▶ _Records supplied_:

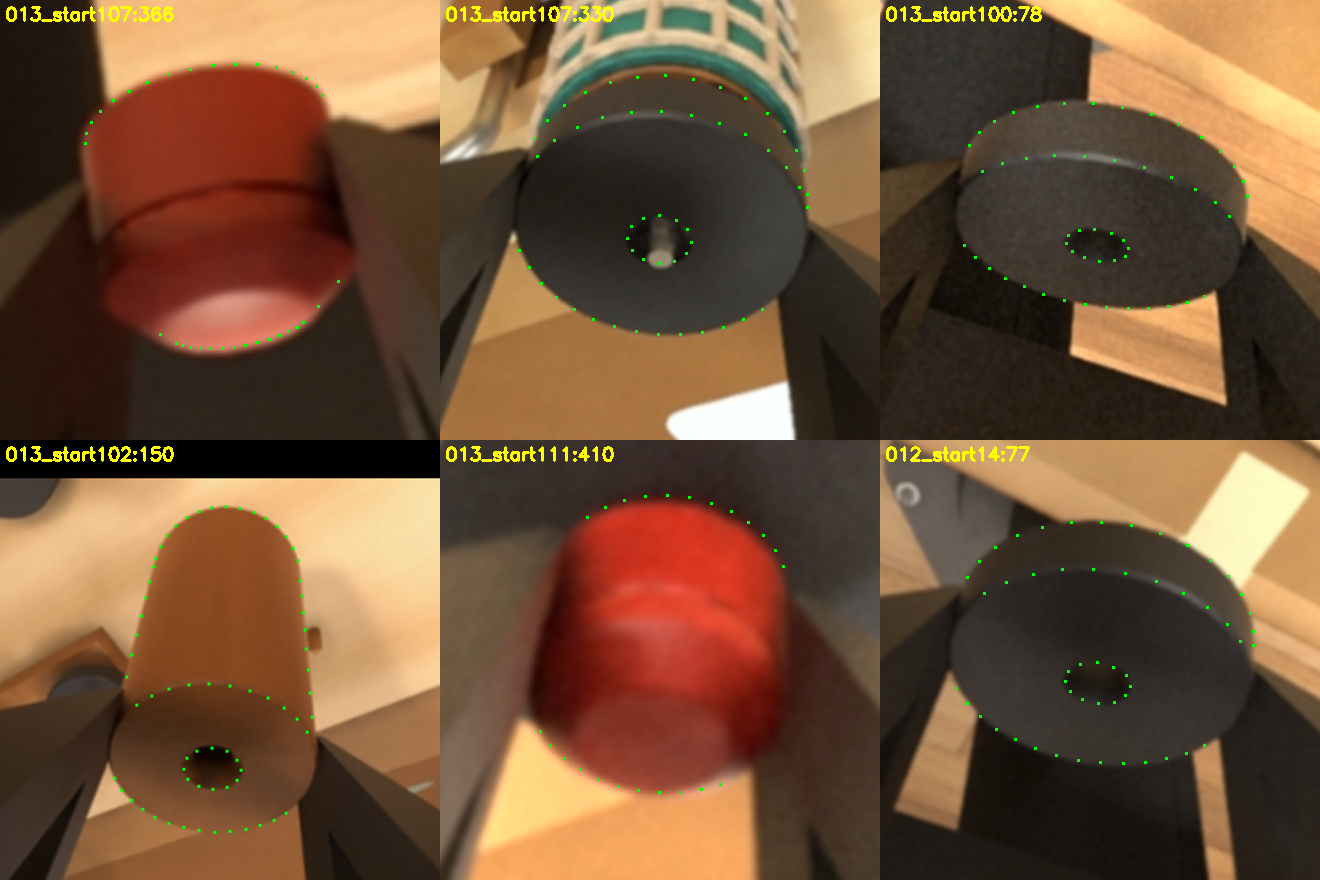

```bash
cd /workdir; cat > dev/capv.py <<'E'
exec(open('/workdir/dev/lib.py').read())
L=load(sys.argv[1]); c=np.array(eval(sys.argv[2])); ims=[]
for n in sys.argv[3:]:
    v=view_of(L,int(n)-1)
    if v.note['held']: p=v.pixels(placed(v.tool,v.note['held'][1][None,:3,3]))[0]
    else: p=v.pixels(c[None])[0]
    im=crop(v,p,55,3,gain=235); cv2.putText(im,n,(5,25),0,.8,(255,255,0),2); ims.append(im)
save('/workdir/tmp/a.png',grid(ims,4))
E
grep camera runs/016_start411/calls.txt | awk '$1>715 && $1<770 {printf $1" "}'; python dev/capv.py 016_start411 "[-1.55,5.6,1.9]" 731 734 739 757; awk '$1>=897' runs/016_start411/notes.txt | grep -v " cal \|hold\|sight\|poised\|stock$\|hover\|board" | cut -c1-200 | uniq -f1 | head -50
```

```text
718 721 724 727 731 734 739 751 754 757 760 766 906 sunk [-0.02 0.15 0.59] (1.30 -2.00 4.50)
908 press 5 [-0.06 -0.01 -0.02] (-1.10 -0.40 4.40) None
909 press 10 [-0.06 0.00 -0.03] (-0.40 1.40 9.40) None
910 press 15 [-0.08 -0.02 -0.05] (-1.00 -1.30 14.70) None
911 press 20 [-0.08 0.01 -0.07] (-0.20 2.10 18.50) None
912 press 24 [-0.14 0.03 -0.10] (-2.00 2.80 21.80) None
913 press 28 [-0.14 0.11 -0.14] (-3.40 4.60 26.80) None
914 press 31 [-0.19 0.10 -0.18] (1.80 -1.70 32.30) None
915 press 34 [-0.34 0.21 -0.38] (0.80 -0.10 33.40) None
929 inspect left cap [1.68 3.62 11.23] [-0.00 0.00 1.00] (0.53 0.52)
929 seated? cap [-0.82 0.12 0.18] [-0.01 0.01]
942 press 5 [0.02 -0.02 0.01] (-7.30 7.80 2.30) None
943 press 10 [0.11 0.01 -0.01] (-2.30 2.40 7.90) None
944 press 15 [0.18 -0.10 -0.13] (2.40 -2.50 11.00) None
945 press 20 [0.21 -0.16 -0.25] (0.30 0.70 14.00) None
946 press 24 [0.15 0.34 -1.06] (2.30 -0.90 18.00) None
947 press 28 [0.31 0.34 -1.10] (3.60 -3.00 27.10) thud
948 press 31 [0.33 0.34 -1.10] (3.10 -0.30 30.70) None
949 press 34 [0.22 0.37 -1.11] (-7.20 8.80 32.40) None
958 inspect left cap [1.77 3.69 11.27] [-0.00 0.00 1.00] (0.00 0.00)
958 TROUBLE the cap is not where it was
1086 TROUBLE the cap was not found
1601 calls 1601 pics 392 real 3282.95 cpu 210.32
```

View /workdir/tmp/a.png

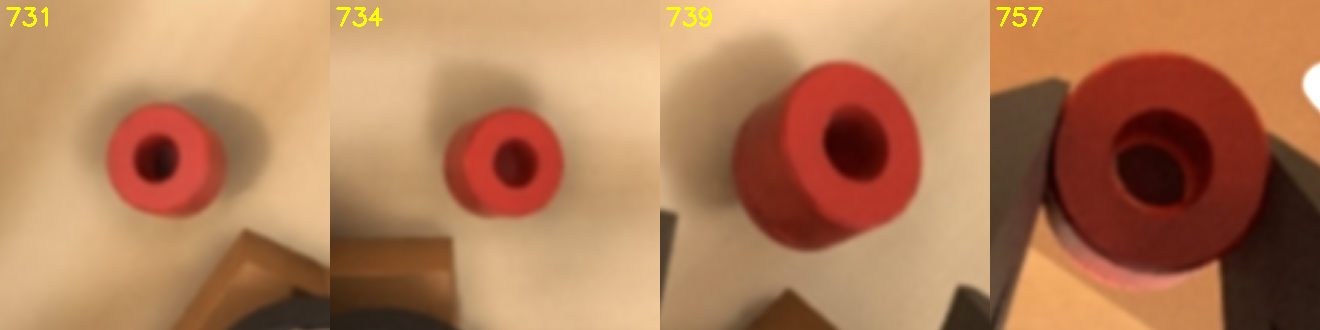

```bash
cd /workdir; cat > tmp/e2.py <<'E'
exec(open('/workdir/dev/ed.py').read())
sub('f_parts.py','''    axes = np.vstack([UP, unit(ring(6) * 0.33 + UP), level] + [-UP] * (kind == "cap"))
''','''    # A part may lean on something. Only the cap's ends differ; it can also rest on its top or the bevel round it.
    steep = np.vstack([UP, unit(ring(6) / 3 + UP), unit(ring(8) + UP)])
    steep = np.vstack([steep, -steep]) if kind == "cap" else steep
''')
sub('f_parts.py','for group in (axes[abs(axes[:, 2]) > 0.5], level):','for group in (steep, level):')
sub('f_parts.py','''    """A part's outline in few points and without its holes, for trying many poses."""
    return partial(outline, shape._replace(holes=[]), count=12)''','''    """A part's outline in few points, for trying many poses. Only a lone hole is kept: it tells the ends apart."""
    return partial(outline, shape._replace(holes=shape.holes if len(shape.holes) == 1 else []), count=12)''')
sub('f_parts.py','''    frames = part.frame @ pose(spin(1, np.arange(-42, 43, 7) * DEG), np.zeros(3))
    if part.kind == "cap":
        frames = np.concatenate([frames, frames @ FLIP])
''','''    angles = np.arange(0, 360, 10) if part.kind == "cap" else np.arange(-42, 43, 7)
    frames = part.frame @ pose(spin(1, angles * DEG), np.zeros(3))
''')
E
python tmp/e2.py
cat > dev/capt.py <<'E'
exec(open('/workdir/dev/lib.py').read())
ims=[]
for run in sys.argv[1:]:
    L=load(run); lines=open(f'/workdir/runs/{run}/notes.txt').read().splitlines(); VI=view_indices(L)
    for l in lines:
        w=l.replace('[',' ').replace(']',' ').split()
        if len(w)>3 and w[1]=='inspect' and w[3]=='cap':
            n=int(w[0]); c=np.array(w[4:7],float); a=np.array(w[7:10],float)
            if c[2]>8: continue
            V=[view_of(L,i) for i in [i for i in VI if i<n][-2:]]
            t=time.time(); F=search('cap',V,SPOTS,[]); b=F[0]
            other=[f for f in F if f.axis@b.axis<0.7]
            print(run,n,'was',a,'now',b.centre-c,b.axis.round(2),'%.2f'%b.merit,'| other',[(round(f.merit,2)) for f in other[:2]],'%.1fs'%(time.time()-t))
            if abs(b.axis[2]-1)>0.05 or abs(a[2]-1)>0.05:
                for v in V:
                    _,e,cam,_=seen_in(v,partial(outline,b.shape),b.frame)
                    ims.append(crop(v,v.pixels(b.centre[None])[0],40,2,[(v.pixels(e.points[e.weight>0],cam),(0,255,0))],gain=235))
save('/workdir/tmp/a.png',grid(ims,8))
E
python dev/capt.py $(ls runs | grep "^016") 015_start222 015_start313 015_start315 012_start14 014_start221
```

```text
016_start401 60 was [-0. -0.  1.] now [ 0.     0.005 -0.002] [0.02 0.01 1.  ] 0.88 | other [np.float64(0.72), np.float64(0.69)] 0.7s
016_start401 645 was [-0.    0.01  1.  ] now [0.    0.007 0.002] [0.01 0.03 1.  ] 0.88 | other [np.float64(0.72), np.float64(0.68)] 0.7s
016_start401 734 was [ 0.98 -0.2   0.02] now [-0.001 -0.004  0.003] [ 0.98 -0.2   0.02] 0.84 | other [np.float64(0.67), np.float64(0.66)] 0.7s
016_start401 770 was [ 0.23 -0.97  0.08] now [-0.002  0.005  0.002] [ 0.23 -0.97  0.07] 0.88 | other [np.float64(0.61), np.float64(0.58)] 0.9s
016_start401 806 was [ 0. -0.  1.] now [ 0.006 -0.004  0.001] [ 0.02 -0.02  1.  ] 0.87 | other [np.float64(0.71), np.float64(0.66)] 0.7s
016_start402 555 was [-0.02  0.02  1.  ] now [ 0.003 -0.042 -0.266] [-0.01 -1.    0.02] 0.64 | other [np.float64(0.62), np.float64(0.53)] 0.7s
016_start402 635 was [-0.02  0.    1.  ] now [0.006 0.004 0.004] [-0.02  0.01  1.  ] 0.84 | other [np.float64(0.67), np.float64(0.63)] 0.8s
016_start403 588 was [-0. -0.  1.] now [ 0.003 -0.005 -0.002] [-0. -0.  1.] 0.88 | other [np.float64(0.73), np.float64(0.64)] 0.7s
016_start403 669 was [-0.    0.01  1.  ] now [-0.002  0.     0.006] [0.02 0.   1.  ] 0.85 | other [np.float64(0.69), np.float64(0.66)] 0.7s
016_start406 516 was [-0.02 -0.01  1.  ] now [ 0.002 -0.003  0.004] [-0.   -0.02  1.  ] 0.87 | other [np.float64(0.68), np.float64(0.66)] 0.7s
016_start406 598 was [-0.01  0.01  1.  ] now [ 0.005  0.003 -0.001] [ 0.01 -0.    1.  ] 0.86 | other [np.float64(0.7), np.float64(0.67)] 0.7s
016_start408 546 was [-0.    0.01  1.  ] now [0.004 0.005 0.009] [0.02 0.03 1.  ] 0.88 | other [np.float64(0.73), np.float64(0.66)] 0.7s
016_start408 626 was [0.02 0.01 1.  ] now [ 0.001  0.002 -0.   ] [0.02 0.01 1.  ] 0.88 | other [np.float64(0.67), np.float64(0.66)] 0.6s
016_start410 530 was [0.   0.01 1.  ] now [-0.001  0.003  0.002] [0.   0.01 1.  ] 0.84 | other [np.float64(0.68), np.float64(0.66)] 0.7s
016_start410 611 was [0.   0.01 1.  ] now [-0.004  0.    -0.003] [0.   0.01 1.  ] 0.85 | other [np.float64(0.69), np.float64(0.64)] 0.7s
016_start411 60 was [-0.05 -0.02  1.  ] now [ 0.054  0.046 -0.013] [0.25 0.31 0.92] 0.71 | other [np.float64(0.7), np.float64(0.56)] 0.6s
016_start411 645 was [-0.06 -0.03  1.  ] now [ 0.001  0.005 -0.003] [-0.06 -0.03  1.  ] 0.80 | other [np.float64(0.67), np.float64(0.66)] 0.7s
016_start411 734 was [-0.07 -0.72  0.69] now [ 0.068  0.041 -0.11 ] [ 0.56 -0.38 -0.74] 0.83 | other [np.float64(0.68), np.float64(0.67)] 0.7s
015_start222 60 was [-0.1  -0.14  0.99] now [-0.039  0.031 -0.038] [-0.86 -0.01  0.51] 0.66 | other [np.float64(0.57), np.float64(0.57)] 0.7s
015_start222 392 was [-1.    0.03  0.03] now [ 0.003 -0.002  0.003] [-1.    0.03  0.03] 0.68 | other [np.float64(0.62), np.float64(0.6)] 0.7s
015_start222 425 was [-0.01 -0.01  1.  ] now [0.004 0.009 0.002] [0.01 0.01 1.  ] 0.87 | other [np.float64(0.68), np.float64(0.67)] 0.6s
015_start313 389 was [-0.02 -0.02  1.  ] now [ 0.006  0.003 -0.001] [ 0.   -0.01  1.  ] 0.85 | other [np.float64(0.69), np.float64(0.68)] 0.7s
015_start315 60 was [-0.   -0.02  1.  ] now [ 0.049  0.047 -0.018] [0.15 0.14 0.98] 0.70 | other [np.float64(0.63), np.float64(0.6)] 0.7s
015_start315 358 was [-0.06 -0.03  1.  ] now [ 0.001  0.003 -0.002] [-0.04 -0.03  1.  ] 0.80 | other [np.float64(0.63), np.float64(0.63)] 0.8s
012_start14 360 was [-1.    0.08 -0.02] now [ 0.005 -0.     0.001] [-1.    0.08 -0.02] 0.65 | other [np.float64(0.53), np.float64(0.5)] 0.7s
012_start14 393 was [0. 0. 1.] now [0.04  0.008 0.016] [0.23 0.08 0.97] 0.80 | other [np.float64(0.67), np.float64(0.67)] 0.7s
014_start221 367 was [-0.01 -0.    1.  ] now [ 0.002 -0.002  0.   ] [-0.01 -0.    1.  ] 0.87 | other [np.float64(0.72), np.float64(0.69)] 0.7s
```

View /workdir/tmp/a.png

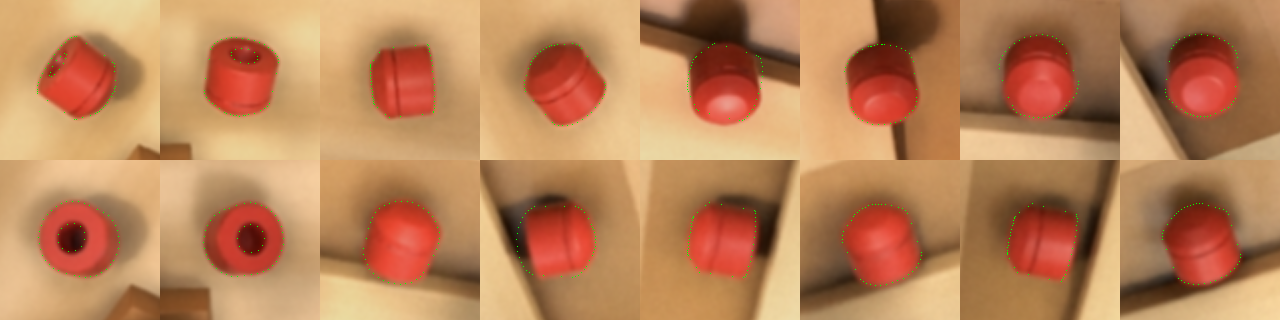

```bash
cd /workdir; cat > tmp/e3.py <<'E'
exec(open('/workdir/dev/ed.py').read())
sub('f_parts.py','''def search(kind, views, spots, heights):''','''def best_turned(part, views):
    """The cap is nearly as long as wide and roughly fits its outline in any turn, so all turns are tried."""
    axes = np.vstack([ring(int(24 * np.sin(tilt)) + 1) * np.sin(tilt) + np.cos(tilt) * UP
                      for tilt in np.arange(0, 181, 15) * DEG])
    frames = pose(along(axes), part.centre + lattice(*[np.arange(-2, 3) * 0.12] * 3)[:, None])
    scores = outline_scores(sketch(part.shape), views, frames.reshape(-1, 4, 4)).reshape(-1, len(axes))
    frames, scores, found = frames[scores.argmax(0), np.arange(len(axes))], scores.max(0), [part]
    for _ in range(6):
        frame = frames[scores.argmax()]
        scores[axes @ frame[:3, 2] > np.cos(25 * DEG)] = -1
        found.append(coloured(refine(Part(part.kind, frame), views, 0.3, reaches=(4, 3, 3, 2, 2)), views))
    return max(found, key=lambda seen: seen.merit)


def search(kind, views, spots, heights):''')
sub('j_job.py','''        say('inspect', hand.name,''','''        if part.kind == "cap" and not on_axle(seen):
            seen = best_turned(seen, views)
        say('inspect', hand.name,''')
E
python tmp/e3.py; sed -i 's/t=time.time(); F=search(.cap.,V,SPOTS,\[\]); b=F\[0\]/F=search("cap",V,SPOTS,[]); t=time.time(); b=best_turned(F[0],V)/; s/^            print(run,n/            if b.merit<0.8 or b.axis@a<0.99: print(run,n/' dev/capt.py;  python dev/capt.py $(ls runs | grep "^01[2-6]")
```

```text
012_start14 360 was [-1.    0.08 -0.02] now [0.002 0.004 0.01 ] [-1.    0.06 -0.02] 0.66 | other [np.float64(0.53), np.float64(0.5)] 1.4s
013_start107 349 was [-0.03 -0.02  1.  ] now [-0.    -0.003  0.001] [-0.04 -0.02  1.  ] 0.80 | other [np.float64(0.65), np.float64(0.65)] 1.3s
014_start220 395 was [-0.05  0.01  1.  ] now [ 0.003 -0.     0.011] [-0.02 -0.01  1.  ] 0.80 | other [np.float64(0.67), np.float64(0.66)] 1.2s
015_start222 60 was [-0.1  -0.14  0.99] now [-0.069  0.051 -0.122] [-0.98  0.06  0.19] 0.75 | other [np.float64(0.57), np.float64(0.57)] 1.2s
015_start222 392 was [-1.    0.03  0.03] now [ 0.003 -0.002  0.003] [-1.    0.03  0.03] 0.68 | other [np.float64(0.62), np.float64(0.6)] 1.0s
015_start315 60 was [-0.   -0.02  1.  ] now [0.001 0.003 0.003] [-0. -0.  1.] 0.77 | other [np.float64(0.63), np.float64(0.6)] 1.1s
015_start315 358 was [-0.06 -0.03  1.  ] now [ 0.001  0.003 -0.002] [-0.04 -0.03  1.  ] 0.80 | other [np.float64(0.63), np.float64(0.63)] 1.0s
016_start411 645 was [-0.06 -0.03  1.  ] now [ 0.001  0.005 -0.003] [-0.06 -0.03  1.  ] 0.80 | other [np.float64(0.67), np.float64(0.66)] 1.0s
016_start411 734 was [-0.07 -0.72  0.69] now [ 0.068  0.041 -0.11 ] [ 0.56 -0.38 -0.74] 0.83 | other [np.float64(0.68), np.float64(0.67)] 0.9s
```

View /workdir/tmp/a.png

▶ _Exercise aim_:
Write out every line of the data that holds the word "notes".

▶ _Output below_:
grep camera runs/016_start411/calls.txt | awk '$1>715 && $1<770 {printf $1" "}'; python dev/capv.py 016_start411 "[-1.55,5.6,1.9]" 731 734 739 757; awk '$1>=897' runs/016_start411/notes.txt | grep -v " cal \|hold\|sight\|poised\|stock$\|hover\|board" | cut -c1-200 | uniq -f1 | head -50
    L=load(run); lines=open(f'/workdir/runs/{run}/notes.txt').read().splitlines(); VI=view_indices(L)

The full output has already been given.